CLOSED: This discussion has concluded.

  • Why is a review being conducted?

    over 3 years ago

    It is necessary and due. Horses are not native to Australia yet there are more wild horses in Australia than anywhere else on Earth. There is increasing evidence showing wild horses, also known as feral horses or ‘brumbies’, are causing significant damage to Kosciuszko National Park. This damage includes potentially irreversible impacts on native plants, animals and ecosystems, many of which are rare and endangered. Some of the impacted species are only found in Kosciuszko National Park.

    The current Kosciuszko National Park Wild Horse Management Plan only allows the use of passive population control methods, such as luring horses into trap yards with salt or molasses. Passive methods are time-consuming, expensive, actually cause some environmental damage, and have not been able to keep up with wild horse population growth. There are also growing animal welfare concerns with trapping and removal as it is distressing for the wild horses and rehoming is not always an option.

    In order for the National Parks and Wildlife Service (NPWS) to meet its obligation to protect and conserve the native flora, fauna and ecosystems of Kosciuszko National Park, it is undertaking a review of the Kosciuszko National Park Wild Horse Management Plan 2008 . Although it is still being implemented, the current plan was always intended to be reviewed after five years.

  • How will the review impact my use of the park?

    over 3 years ago

    It won’t.
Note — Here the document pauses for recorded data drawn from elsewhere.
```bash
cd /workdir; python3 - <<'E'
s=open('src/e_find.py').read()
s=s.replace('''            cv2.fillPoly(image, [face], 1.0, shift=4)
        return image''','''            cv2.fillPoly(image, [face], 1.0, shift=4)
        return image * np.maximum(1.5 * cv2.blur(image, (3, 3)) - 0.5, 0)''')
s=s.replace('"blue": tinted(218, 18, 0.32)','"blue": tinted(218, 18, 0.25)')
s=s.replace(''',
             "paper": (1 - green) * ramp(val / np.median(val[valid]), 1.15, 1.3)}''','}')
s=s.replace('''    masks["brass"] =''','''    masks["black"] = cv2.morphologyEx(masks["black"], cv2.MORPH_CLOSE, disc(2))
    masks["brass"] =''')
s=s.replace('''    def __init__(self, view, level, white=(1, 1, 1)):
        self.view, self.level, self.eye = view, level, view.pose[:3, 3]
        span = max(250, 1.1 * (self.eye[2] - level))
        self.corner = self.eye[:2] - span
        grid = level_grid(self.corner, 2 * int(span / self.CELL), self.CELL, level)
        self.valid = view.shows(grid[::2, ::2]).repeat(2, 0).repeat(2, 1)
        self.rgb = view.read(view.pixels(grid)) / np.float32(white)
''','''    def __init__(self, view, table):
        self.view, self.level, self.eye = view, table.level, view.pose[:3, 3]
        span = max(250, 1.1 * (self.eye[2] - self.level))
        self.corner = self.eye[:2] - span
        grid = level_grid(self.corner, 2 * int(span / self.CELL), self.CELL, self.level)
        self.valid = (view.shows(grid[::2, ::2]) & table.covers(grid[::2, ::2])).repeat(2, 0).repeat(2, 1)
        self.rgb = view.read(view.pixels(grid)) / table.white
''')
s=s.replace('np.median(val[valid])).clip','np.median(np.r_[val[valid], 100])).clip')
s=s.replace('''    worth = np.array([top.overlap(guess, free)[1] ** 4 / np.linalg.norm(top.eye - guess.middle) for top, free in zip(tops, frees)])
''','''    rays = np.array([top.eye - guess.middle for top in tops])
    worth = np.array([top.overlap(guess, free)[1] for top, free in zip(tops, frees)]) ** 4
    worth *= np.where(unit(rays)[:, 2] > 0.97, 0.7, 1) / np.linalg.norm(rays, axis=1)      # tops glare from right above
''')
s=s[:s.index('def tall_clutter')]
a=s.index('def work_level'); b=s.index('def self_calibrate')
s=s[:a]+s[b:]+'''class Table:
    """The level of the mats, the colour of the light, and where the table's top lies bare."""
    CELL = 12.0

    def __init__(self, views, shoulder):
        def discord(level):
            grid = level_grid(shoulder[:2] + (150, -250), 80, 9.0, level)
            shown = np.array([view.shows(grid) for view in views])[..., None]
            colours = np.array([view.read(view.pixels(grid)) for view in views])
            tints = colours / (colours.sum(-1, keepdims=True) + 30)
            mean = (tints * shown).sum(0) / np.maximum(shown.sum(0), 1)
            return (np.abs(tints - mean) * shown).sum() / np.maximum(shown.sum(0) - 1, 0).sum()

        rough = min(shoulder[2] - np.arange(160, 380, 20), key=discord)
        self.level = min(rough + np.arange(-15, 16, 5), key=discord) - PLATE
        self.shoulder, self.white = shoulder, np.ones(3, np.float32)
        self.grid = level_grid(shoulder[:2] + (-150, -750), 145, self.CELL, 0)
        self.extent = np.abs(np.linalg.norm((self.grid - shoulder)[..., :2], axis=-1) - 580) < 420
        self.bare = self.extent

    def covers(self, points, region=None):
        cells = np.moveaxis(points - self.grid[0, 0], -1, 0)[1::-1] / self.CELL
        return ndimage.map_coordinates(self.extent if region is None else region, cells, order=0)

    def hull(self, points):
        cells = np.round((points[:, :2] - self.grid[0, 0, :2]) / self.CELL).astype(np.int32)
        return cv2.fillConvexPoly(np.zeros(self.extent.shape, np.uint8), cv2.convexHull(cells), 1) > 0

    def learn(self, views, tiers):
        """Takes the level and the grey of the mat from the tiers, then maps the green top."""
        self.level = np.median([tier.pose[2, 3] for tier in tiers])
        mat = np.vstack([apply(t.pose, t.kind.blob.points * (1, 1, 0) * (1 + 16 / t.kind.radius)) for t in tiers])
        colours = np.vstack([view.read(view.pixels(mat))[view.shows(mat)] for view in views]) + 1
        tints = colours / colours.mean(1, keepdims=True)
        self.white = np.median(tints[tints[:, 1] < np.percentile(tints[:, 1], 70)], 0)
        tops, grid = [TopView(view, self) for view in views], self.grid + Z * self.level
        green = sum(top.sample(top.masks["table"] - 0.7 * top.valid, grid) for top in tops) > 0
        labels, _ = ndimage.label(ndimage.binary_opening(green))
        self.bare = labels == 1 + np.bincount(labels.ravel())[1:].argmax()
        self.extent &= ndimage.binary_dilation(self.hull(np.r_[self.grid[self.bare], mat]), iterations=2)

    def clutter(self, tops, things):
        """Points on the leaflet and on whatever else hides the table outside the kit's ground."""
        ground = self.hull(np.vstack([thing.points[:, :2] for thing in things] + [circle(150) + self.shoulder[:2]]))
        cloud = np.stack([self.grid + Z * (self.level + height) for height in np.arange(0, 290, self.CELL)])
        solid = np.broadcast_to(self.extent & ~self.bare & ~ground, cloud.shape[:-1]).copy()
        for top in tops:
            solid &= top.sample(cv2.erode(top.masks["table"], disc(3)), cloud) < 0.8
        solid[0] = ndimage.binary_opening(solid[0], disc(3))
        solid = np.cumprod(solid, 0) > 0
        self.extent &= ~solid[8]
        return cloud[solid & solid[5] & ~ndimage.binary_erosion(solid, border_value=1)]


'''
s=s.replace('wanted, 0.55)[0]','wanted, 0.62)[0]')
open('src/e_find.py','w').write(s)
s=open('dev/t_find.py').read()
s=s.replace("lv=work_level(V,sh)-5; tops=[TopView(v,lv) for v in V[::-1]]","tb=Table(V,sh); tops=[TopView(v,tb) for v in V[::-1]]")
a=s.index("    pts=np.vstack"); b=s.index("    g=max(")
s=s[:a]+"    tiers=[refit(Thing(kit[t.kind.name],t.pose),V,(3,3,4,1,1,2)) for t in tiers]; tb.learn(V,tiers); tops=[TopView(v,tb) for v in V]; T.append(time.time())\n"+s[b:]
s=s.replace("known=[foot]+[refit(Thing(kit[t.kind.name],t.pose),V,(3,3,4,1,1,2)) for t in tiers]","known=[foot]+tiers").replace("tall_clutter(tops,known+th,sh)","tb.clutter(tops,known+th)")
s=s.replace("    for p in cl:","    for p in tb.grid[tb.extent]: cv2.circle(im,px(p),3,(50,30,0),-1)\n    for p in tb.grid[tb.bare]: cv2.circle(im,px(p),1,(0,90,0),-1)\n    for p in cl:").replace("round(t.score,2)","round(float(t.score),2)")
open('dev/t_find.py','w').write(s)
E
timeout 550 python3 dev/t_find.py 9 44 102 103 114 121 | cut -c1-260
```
NPWS encourages people to continue visiting Kosciuszko National Park and enjoying its unique environment.


  • Am I able to provide input into the review?

    over 3 years ago

    Yes. Everyone is invited to participate in the public discussion and share their views on Kosciuszko National Park and the management of wild horses within the park.

    You can participate here by:

    1. Registering on the electronic mailing list
    2. Registering to participate in engagement activities, such as the 21stCentury Town Hall meeting and the Kitchen Table discussions
    3. Joining the conversation and sharing stories online about your personal experiences in the Snowy Mountains.

    Once the review has been completed, a revised draft Kosciuszko Wild Horse Management Plan will be exhibited and public submissions will be sought. These submissions will be reviewed and incorporated where appropriate into the next Wild Horse Management Plan for Kosciuszko National Park.

  • Who will be conducting the review?

    over 3 years ago

    NPWS is conducting the review. An Independent Technical Reference Group will review the scientific evidence, research and technical information that is currently available. This group will make recommendations to NPWS about the most efficient, effective and humane ways to manage wild horses in Kosciuszko National Park. A range of community engagement activities will help capture the wide range of views people hold about wild horse management. These activities are being designed and managed by external community engagement experts.

  • Who can I contact if I have questions about the review?

    over 3 years ago

    The project website, at www.environment.nsw.gov.au/protectsnowies, provides a range of background information and relevant reference material about this project. The page also links to an online consultation forum through which you can ask questions and provide your ideas, thoughts and opinions.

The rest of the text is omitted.